Studies of long-term survivors of PDAC have shown that neoantigens may stimulate T cells in PDAC, the paper stated. While PDAC is fatal for 88 percent of patients, the pancreatic cancer harbours mutation-derived T cell neoantigens suitable for vaccines, according to Rojas et al.
Therefore, the researchers wanted to confirm whether adjuvant individualised vaccines can stimulate neoantigen-specific T cells in these PDAC patients.
Therapeutic mRNA vaccine technology has facilitated the rapid delivery of individualised neoantigen vaccines fully integrated into a routine oncologic workflow, the paper highlighted.

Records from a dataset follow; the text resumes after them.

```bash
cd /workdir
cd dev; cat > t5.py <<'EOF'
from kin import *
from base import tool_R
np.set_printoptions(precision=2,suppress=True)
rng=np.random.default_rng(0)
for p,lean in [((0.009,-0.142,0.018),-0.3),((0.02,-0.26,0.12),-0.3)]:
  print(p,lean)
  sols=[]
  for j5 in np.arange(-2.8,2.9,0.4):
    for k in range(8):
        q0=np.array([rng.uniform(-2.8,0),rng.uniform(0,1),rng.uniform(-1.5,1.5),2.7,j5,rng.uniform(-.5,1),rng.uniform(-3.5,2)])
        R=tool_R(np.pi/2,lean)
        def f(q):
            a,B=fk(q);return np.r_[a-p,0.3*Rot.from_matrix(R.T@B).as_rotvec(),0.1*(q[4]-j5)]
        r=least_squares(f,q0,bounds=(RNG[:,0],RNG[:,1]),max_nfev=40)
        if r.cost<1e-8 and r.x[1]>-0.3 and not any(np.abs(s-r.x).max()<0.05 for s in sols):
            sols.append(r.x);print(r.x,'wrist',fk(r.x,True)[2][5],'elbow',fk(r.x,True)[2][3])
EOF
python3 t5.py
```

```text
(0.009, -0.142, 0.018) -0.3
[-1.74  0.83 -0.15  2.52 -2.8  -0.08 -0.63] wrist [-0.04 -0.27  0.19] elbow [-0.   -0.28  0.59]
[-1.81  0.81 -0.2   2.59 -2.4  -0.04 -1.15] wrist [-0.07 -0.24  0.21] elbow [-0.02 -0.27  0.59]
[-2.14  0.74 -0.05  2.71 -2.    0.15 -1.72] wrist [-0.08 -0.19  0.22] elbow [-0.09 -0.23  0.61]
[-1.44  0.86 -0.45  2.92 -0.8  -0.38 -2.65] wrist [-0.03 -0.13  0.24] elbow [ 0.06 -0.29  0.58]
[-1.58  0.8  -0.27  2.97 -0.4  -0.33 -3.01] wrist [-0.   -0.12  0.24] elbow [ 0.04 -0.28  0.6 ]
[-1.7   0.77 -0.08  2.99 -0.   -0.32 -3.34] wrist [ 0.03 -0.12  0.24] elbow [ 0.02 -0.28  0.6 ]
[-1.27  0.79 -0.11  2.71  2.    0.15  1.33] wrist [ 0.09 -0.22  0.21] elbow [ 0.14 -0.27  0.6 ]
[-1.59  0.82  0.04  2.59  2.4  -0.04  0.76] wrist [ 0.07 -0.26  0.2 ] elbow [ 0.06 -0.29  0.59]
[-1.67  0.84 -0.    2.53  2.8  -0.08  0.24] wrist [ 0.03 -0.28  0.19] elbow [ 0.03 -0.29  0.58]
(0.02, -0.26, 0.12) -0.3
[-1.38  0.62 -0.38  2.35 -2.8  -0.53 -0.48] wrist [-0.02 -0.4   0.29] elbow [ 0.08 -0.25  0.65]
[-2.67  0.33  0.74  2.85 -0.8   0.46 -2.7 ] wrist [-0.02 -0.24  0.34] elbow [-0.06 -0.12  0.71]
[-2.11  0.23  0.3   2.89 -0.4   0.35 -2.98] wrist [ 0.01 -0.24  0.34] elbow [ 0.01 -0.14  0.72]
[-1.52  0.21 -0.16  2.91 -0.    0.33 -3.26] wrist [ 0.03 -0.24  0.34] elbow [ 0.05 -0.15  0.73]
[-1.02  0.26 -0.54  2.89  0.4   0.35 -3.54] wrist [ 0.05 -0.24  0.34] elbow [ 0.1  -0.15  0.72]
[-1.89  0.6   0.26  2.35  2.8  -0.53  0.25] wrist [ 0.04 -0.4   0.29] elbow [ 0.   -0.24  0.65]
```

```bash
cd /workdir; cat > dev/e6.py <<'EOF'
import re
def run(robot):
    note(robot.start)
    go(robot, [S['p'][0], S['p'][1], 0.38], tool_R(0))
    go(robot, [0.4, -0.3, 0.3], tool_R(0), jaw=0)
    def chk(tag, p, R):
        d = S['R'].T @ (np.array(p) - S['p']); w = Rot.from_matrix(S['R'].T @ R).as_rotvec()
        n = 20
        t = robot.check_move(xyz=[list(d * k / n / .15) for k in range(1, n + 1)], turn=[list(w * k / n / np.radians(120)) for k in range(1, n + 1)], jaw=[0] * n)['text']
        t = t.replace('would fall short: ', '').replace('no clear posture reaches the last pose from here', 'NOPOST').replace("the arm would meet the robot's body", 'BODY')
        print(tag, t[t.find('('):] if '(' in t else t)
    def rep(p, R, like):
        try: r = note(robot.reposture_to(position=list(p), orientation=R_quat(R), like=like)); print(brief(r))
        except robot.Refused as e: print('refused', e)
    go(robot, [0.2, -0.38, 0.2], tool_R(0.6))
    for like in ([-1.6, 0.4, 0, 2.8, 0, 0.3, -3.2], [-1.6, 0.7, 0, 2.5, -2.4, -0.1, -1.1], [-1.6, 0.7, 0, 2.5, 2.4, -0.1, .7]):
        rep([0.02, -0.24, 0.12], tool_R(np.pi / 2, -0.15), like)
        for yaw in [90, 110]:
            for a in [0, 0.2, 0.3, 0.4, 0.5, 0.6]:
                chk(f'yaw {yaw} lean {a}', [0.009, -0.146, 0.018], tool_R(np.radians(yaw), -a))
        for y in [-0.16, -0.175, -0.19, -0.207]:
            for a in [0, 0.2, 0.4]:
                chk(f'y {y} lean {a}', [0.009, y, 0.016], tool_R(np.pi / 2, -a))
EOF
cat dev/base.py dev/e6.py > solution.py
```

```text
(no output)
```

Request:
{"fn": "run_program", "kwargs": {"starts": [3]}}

Method and results of the Phase I trial
The intravenously delivered mRNA vaccine was safe and generated substantial neoantigen-specific T cells in half of unselected patients with resectable PDAC, the study reported.
Post-surgery, patients were sequentially administered with anti-PD-L1 immunotherapy atezolizumab, autogene cevumeran (a maximum of 20 neoantigens per patient) and a modified version of a four-drug chemotherapy regimen (mFOLFIRINOX).
Autogene cevumeran was administered within three days of benchmarked times, was tolerable and induced de novo high-magnitude neoantigen-specific T cells in eight out of 16 patients, with half targeting more than one vaccine neoantigen.
Vaccine-expanded T cells were found to comprise up to 10 percent of all blood T cells, re-expanded with a vaccine booster and included long-lived polyfunctional neoantigen-specific effector CD8+ T cells. At 18-month median follow-up, responding patients with vaccine-expanded T cells had a longer median recurrence-free survival compared with patients without vaccine-expanded T cells.
The unmet need for new oncology-targeted immunotherapies
As multiple immunotherapies have emerged for immune-inflamed tumours, there remains a need for new immunotherapies for most patients with non-inflamed tumours that are largely insensitive to current immunotherapies, the paper noted. Despite low mutation rate of PDAC, a mRNA vaccine can induce T cell activity against neoantigens in this cancer, a non-inflamed tumour with predominantly immune-excluded or desert phenotypes.
Rojas et al. concluded: “As mRNA can be rapidly manufactured as individualised vaccines with multiple neoantigens, it can activate antigen-presenting cells and can be efficiently delivered using newly developed clinical-stage formulations.”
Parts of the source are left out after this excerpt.